Travis Morris: Still Waters Run Deep

William “Travis” Morris is an intent listener. And when he does speak, his words are meaningful and radiant of a discreet force. To know the criminal justice professor is to witness a deep, glassine intensity that, much like the waters of a calm lake, conveys strength and buoys the efforts of others.

Travis Morris has ambitious plans for 2017, including mentoring a cross-disciplinary team of students competing in the P2P Challenge, an international contest in which teams propose social-media strategies for countering violent extremism in ways that are credible to their peers. He lives in Northfield with his wife, Carrie, and three children: Eden, Adara, and Judah. Photo by Mark Collier.

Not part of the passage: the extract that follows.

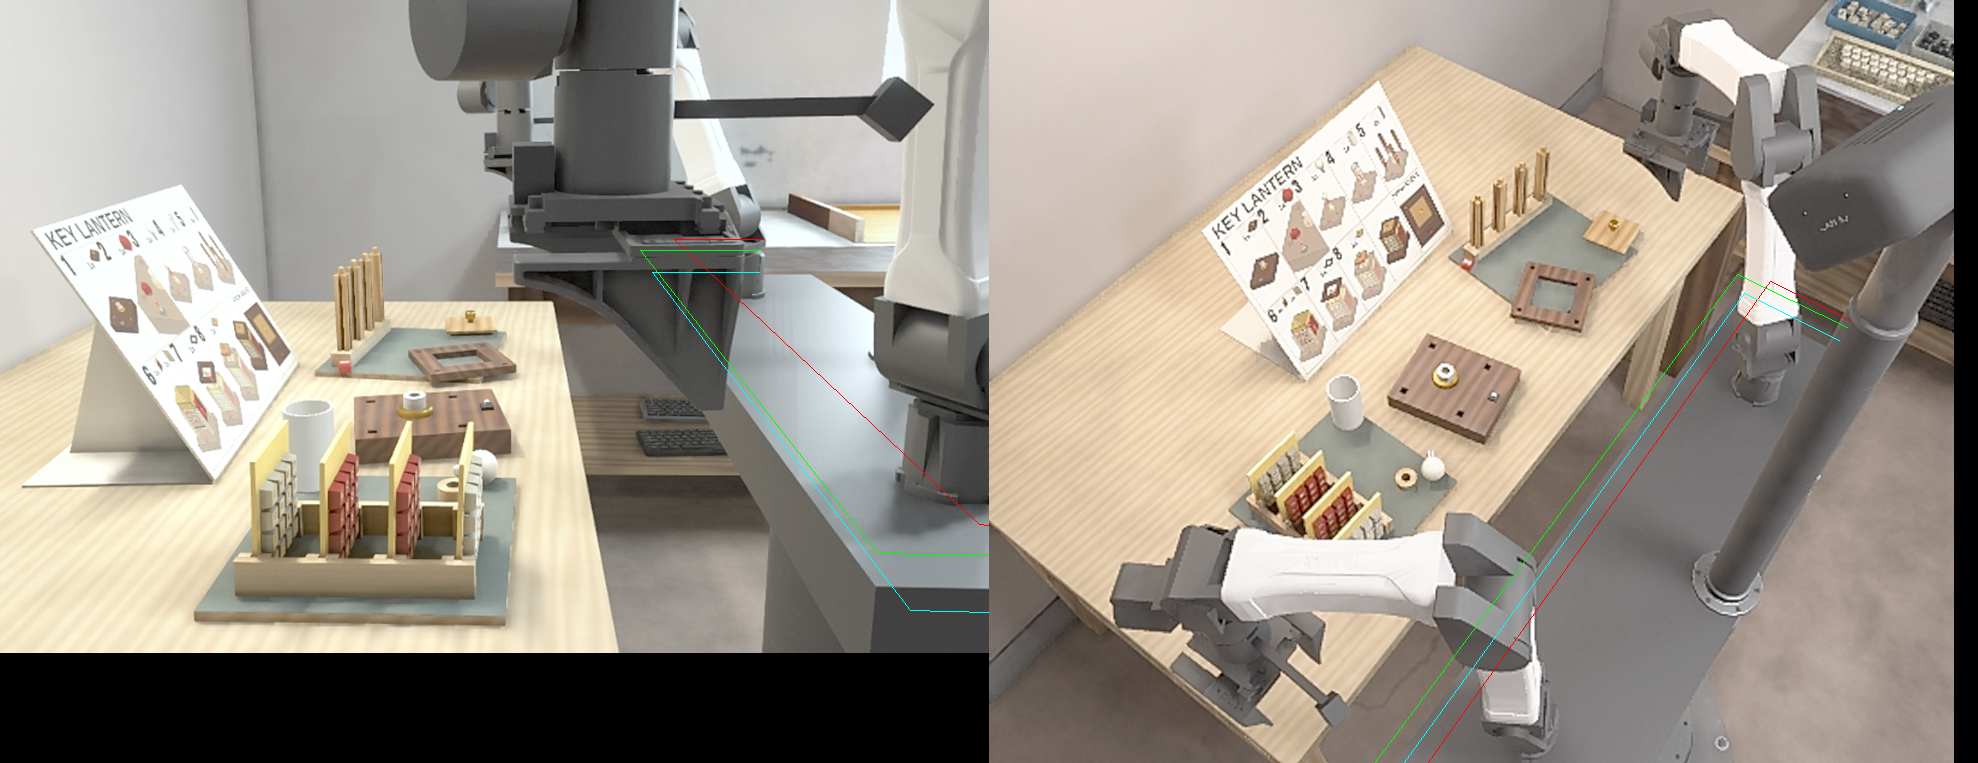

Travis Morris has ambitious plans for 2017, including mentoring a cross-disciplinary team of students competing in the P2P Challenge, an international contest in which teams propose social-media strategies for countering violent extremism in ways that are credible to their peers. He lives in Northfield with his wife, Carrie, and three children: Eden, Adara, and Judah. Photo by Mark Collier.

Travis joined the Norwich faculty in 2011 to fill the role of terrorism expert in the Department of Justice Studies and Sociology. His scholarship, teaching, and service quickly earned him a reputation as one of the university’s hardest-working professors. Within two years, he was awarded the prestigious Board of Fellows Faculty Development Prize for his research into neo-Nazi and violent jihadi propaganda.

For a professor whose primary subject matter is often unpleasant and difficult, he projects an infectious tranquility. “He has the innate ability to establish a standard of mutual respect and candor that puts a room at ease,” says Lindsay Cahill Lord, a Norwich projects production manager who collaborates with Travis on the William E. Colby Military Writers’ Symposium. “That’s his leadership style: it’s so seamless that it’s nearly invisible.”

A ranger-qualified, former U.S. Army Infantry captain who served with the 10th Mountain Division, 4th Battalion, 31st Infantry Regiment (4-31) in Bosnia and Kuwait, Travis recalls a childhood spent enthralled by the Israeli fighter pilots who visited his parents; his father, a retired Air Force colonel, taught at the Air Command and Staff College at Maxwell Air Force Base in Montgomery, Ala. Later, while working the graveyard shift as a police officer in Lexington, Ky., Travis passed the time between calls listening to audio recordings on the history of the Middle East in his police cruiser. Increasingly drawn to academia, he shifted his trajectory and went on to complete a PhD in criminology and criminal justice at the University of Nebraska Omaha after living in Israel for two years.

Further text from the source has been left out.